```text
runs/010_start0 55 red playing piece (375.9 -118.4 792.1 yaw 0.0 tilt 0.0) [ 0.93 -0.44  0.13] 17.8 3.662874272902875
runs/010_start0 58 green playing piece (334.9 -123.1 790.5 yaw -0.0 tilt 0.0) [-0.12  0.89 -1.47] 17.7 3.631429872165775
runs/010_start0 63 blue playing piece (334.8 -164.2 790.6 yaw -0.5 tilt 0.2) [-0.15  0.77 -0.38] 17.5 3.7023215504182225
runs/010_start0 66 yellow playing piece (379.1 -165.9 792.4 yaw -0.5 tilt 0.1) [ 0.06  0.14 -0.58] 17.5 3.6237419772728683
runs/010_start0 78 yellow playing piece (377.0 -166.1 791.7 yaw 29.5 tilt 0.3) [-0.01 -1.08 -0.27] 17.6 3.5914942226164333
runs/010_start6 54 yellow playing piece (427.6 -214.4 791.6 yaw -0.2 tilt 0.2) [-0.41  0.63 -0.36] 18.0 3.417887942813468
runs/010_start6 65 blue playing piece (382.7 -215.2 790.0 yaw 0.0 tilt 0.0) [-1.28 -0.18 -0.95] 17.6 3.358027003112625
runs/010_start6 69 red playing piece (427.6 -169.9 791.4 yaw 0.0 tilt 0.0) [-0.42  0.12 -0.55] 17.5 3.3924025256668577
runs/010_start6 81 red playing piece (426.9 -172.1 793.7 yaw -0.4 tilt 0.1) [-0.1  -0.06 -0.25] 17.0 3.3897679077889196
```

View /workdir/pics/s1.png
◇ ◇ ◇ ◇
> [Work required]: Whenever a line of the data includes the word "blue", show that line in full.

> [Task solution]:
runs/010_start0 63 blue playing piece (334.8 -164.2 790.6 yaw -0.5 tilt 0.2) [-0.15  0.77 -0.38] 17.5 3.7023215504182225
runs/010_start6 65 blue playing piece (382.7 -215.2 790.0 yaw 0.0 tilt 0.0) [-1.28 -0.18 -0.95] 17.6 3.358027003112625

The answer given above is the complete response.